米国を代表する名車 フォード・サンダーバードの栄光と衰退(後編) ダウンサイズと幕引き
公開 : 2025.12.20 11:45
1955年に登場したフォード・サンダーバードは、半世紀、11世代にわたり生産された高級志向のパーソナルカーです。音楽や映画など、ポップカルチャーにも幅広く影響を与えたサンダーバードの歴史を振り返ります。
もくじ
ーダウンサイジングの始まり
ーどの世代も上回る総生産台数
ーさらにダウンサイズ
ー顧客はダウングレードと見なす
ージャッキー・スチュワートが開発に関与
ー販売台数の回復
ーNASCARでの勝利
ー新プラットフォーム『MN12』を採用
ー当初はV8エンジン設定なし
ーアンダーバードの活躍
ー4年の羽休め
ーレトロなデザインで復活
ー映画『007/ダイ・アナザー・デイ』で活躍
ー幕引きは初代モデル発売からちょうど半世紀を過ぎた頃
ダウンサイジングの始まり
1977年から1979年の7代目サンダーバードは、先代モデルより明らかに小型化され、約990ポンド(約450kg)軽くなっている。
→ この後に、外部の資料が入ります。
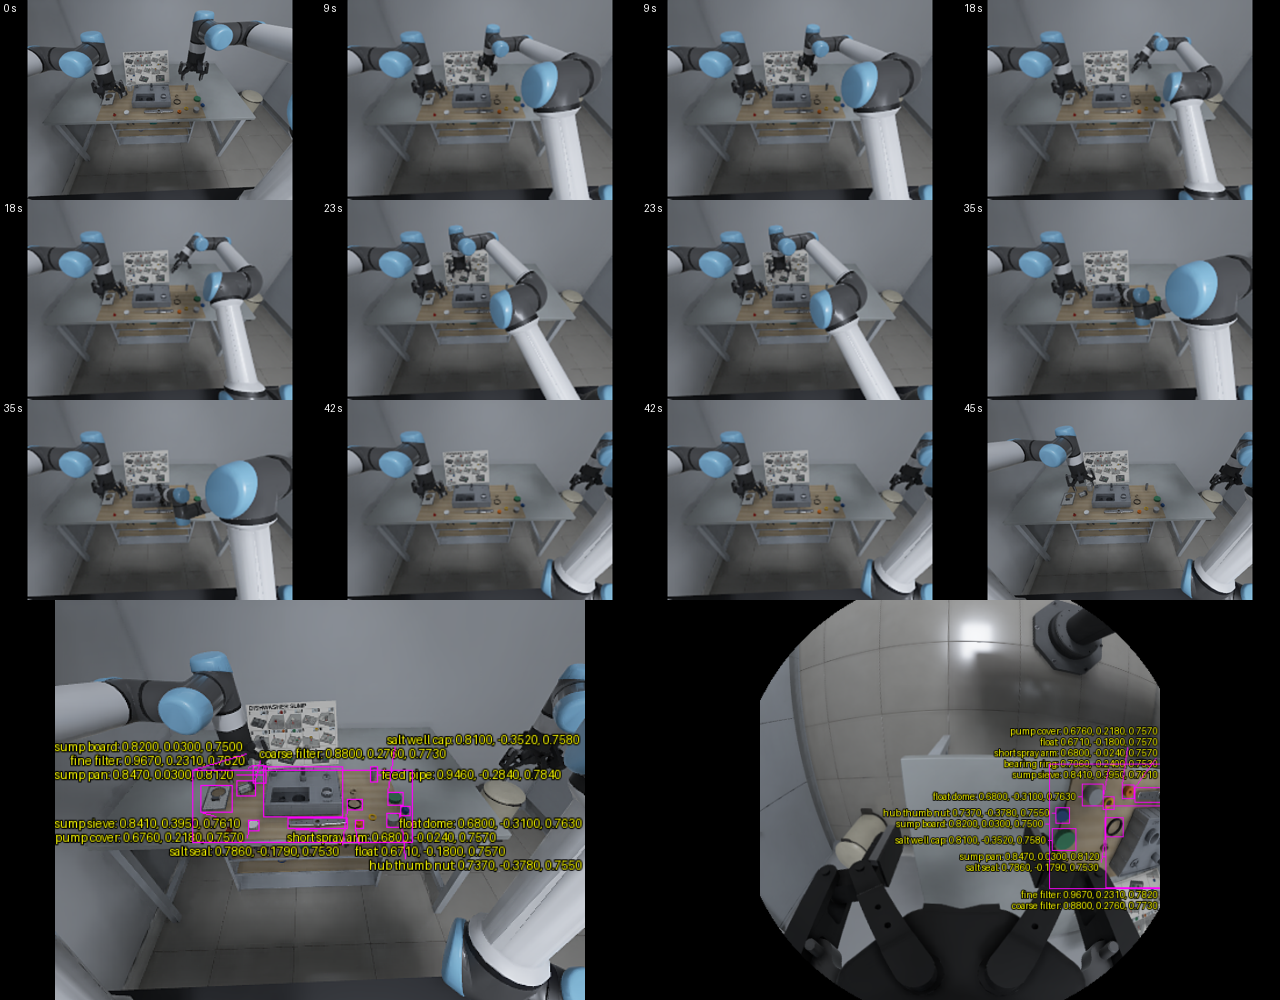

これは、1974年に発売されたエリートをベースにしているためだ。ボディスタイルは再び2ドア・クーペのみとなった。
サンダーバードが新型エンジンを搭載して登場する時代は終わった。1960年代に開発された、「ウィンザー」や「クリーブランド」と呼ばれるスモールブロックV8エンジンを採用。前者は302ci(4.9L)、後者は351ci(5.8L)または400ci(6.6L)である。

どの世代も上回る総生産台数
このサンダーバードは、過去最高の人気を得た。1977年だけで31万8140台が生産され、これは他のどの世代の総生産台数をも上回る数字だ。1978年にはさらに伸び、わずか3年のモデルライフで累計生産台数は95万5032台に達した。
人気はさらに広がり、ほぼ同一の車両がマーキュリー・クーガーのクーペ版としても販売された(生産台数はやや少ない)。クーガーの歴史は1997年までサンダーバードと並行して続いた。

さらにダウンサイズ
小型サンダーバードの人気に後押しされたのか、フォードは1980年のモデルイヤーで8代目を導入した。1966年以来のモノコック構造を採用し、1978年のフォード・マーベリックとマーキュリー・ゼファーに初採用されたフォックス・プラットフォームをベースとしている。
ウィンザーV8エンジンが引き続き採用されたが、大型の5.0L版でさえ133psしか出せなかった。さらに低出力のバージョンとして、1963年デビューの3.3L直列6気筒、あるいは3.3LのエセックスV6も用意されていた。後者は名称とは裏腹に英国製ではなく、カナダで生産されたエンジンだ。

顧客はダウングレードと見なす
8代目サンダーバードは装備が充実したほか、比較的軽量だったためハンドリングも評価された。しかし、サイズが大幅に縮小されたことから従来の顧客層の支持を得られず、V8専用だったラインナップに直列6気筒を追加したことも、燃費重視の時代性に沿った判断ではあるが、顧客からはダウングレードと見なされたようだ。
いずれにせよ、この8代目は販売面では失敗作となった。3年間の生産台数は、先代モデルを大幅に下回る。

ジャッキー・スチュワートが開発に関与
8代目で苦杯を喫したフォードは、9代目サンダーバードで大幅な改良に取り組んだ。引き続きフォックス・プラットフォームをベースとしつつも、スタイリングはより現代的で空力性能に優れたものになり、ハンドリング(F1世界チャンピオンに3度輝いたジャッキー・スチュワートが開発に関与)も改善された。
4.9LウィンザーV8(フォードでは5.0Lと表記)と3.8LセックスV6は継続採用されたが、サンダーバード史上最小のエンジンもラインナップに加わった。リマと呼ばれる2.3Lのターボチャージャー付き直列4気筒エンジンは、最高出力155psを発揮する。